Why would anyone want to leave? You may ask after looking at the photo in my last post.
Well, it is a dense urban area with all the problems that brings. Crime ( a robbery at gunpoint at a local eatery last week), shoddy, or at least inconsistent schools with a mind numbing admissions process, a fairly inept local government and a dismal public transport system. It is also a long commute for both Geekydaddy and I to our jobs in Silicon Valley and the East Bay, and many days this twice daily carbon belch feels like a time sink that steals from our family life. San Francisco is also a long long way from our familes and friends in the UK, so we periodically toy with the idea of moving. Either to the suburbs of the peninsula, or longer term back to England.
But something keeps us. Here on the blog I thought I would start recording, in no particular order, reasons to stay or go.

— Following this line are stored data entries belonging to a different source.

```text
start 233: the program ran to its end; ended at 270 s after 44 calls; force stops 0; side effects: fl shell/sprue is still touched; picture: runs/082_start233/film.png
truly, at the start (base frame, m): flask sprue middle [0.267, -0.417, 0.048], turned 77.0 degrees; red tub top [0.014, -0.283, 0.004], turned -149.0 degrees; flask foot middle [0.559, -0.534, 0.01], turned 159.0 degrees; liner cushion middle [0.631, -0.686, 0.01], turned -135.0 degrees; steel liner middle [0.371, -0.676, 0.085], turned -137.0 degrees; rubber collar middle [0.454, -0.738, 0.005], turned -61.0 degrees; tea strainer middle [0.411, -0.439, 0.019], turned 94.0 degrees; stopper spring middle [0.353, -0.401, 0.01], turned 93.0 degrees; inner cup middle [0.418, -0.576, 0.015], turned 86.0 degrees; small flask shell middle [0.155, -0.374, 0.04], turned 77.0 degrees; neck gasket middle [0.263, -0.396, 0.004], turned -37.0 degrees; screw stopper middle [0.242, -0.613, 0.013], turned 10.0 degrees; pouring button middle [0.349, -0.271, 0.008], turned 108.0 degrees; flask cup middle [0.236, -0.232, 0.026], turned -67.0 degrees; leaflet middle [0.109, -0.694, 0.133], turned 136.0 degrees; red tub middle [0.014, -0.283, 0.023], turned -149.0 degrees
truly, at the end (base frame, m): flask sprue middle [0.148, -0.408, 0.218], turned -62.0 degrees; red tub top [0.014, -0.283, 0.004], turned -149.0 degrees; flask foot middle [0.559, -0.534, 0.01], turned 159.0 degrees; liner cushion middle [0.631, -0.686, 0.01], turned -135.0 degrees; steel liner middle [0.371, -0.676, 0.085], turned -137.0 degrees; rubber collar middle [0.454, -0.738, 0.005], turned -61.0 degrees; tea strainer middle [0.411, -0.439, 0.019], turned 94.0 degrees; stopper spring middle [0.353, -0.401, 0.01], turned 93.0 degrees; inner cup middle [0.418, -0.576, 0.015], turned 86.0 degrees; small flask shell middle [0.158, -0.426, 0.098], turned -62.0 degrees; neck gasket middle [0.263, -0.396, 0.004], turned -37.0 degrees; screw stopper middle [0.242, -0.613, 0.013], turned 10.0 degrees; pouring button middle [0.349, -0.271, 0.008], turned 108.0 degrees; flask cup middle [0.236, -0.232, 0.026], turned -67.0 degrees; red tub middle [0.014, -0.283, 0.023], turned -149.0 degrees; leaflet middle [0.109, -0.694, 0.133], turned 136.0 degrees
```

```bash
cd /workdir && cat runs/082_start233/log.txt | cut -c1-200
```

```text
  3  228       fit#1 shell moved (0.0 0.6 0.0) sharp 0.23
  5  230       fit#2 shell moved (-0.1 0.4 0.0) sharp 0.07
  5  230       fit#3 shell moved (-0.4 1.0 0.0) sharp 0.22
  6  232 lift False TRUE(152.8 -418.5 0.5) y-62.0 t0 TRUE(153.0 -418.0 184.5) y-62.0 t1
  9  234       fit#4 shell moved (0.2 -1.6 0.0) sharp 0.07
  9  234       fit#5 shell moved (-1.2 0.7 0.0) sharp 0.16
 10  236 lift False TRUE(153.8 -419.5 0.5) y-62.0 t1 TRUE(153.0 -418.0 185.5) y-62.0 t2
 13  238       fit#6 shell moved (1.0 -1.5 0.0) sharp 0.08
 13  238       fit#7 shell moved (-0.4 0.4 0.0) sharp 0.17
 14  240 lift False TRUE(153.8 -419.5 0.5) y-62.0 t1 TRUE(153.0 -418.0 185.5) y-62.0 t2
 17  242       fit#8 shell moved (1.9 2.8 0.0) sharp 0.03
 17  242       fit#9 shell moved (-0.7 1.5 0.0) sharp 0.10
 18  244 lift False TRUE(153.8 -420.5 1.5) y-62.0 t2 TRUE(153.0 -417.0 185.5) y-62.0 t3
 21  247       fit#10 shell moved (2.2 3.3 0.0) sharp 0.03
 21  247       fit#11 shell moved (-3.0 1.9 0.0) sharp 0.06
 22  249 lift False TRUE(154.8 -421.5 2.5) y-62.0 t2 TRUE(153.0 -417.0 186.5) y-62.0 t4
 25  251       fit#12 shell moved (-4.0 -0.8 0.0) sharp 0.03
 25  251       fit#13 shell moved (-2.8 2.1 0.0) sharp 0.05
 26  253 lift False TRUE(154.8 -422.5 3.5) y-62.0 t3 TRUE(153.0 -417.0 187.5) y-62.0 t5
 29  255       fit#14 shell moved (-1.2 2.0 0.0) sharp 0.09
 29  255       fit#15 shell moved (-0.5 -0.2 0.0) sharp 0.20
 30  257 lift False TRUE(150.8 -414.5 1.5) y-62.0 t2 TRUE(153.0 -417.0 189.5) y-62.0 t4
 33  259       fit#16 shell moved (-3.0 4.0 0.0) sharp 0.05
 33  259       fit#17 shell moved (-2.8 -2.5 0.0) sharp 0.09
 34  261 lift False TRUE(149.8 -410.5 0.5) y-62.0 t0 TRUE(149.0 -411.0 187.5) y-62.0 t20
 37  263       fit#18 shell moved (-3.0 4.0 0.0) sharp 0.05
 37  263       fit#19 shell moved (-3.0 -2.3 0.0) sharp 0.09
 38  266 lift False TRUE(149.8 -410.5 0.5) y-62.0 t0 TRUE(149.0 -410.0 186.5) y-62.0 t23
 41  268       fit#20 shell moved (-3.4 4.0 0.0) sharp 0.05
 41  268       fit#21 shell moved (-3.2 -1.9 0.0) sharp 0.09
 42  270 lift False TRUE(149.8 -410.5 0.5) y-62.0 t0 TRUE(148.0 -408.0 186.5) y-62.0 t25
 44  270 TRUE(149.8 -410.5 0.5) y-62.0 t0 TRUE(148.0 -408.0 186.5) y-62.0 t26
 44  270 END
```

A conversation with Geekygirl this week reminded me of an important one.
Now Geekygirl has an imaginary friend, Leah. She tells me a lot about Leah, what she likes to eat, where she travels to, and this week I learned about Leahs family.
"mummy, did you know that Leah doesn't have a mummy and a daddy like me. She has two mummies, but one of her mummies has really short hair so she is of sort of like her daddy"
I smiled, and we continued to chat about the different family structures she has encountered in her friends, imaginary and real.
I had to chuckle at her observant four year old's keenly observed description of the archetypal lesbian couple. When I grew up I thought homosexuality was invented in the early 1980's by the Village People. Geekygirl is growing up in a world where being gay is unremarkable.
San Francisco may have it's problems but the people here are so different and remarkable, creating a microcosm of tolerance. Racism, homophobia and misogeny, sadly too common in most of the world, are rarely observed or heard here. I think that raising our kids in this environment is giving them a unique gift.
To me our little society on the edge of the western world is a template for the future, and I hope to see our values become the norm in the communities in which our kids will live out their adult lives. Though maybe without our terrible municipal transit system!